Você costuma usar receitas para cozinhar? Talvez você já tenha usado e descoberto que não basta seguir o que está escrito. Há algum mistério na execução do que vemos nas revistas e jornais, pois nem todas as pessoas interpretam do mesmo modo as indicações.
A compreensão é o que prejudica a execução da tarefa. Os chefs incorporam as receitas ou as criam como um cientista cria seu método de pesquisa ou um artista cria seu estilo.
O que ocorre entre a receita e sua realização é um conflito entre teoria e prática. Decepcionar-se é fácil e perder tempo também quando não conhecemos o método e o significado dos ingredientes. Mas toda frustração, mesmo com um guia para fazer bolo, tem seu ensinamento.
Sobretudo quando se trata de uma receita para ser feliz. Ser feliz seria como realizar a receita sem falhas. Todas as sociedades em todos os tempos apostaram na possibilidade de uma imagem da felicidade com legenda, na qual o que é ser feliz estivesse bem explicadinho. Pingos nos is da felicidade como confeitos em um bolo é tudo o que queríamos da vida. Que a felicidade viesse num pacote e, lá de dentro, não precisássemos nem acionar um botão, nem ligar o fogão.
Ser feliz poderia parecer ou ser fácil.
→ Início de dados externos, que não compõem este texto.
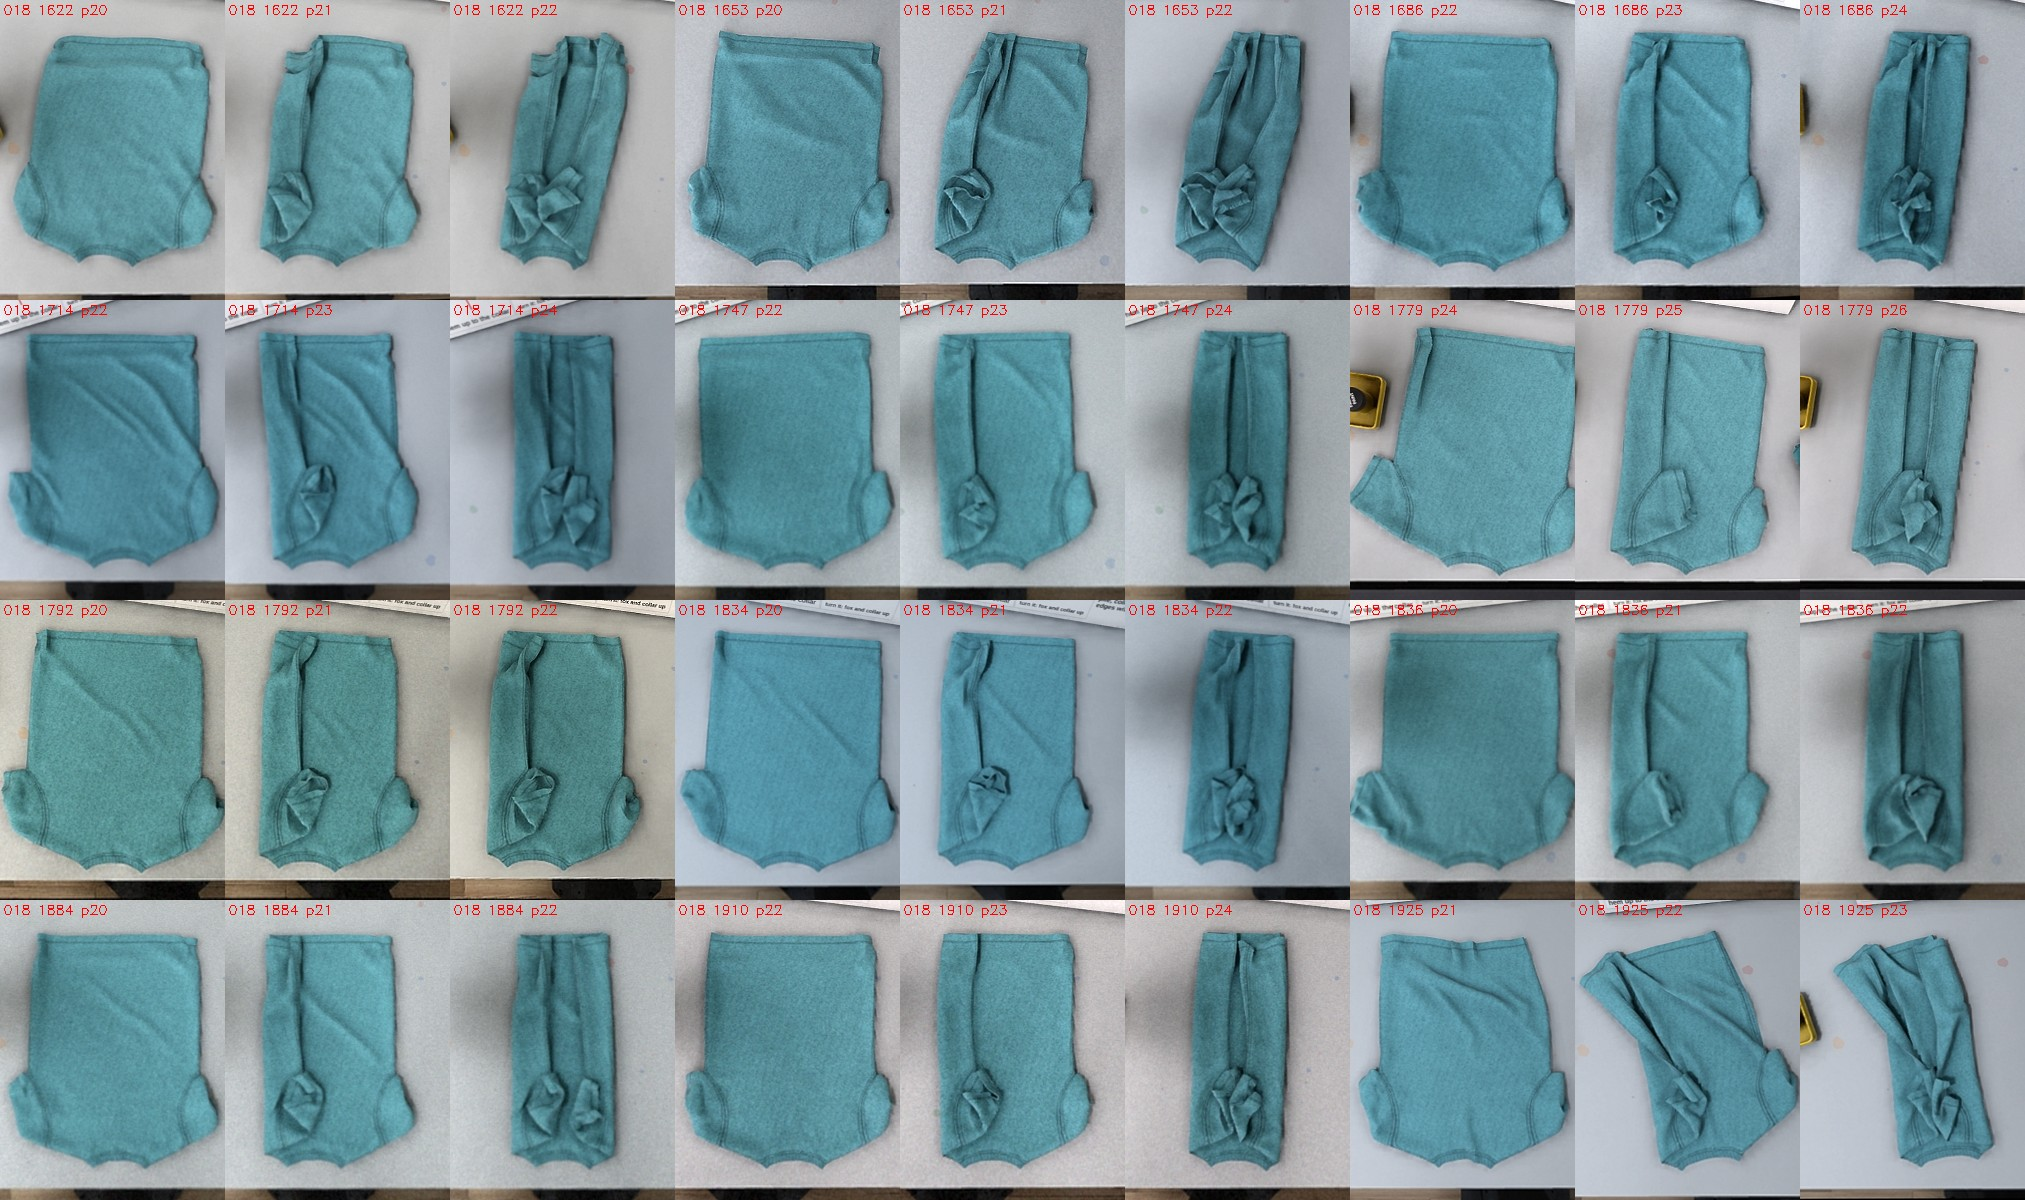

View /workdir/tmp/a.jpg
No senso comum, o território das nossas crenças mais imediatas, do que é partilhado por todos em ações e falas, ser feliz é uma promessa sempre revalidada. Guimarães Rosa, o lúcido escritor de Grande Sertão: Veredas, dizia, ao contrário, que “viver é muito perigoso”. Aristóteles, que também defendia a felicidade, foi autor da bela frase: “o ser se diz de diversos modos” que podemos interpretar como “a vida pode ser vivida de diversas maneiras.” A felicidade não tem um único rosto.
Immanuel Kant no século das Luzes dizia que só podemos almejar a felicidade, nos tornarmos dignos dela, mas não podemos possuí-la. Com isso ele colocava a felicidade no lugar dos ideais que só podemos imaginar e supor, esperar que nos orientem, mas jamais realizar. Uma receita para ser feliz seria, desta perspectiva, um absurdo.
Se a pergunta pela felicidade, com a complexa resposta que ela exige, já não serve por seus tons abstratos, podemos ficar com a questão bem mais prática do bem viver. Da vida nada parece mais fácil do que simplesmente vivê-la: contemplar o que há, amar quem vive perto de nós, alegrar-se com as conquistas, aceitar as frustrações inevitáveis, lutar pelo próprio desejo, transformar o que nos desagrada buscando o melhor modo possível de pensar e agir.
O modo mais ético e mais justo de se viver é o que todos, em princípio, queremos. Um desejo básico que nos une e que, ao ser construído, carrega a promessa paradisíaca da felicidade comum, do bem estar geral. Se procurarmos conselhos e fórmulas para o bem viver não será difícil fazer uma lista de tons e cores que podemos imprimir aos nossos gestos e atos. E ainda que o receituário seja impreciso, é válido.
O meio tom entre inteligência e emoção, entre razão e sensibilidade é a mais inexata das promessas e a mais complexa das conquistas que um ser humano pode almejar para si mesmo. Vale também como uma receita, a receita de um manjar desconhecido. Ela só existe porque podemos fazer do melhor modo possível, usando-a como inspiração. Cada um só precisa saber que cada manjar é diferente do outro. Cada um tem que aprender a realizar, com método próprio, sua própria alquimia. Somos seres gregários, sua receita servirá de inspiração a outros.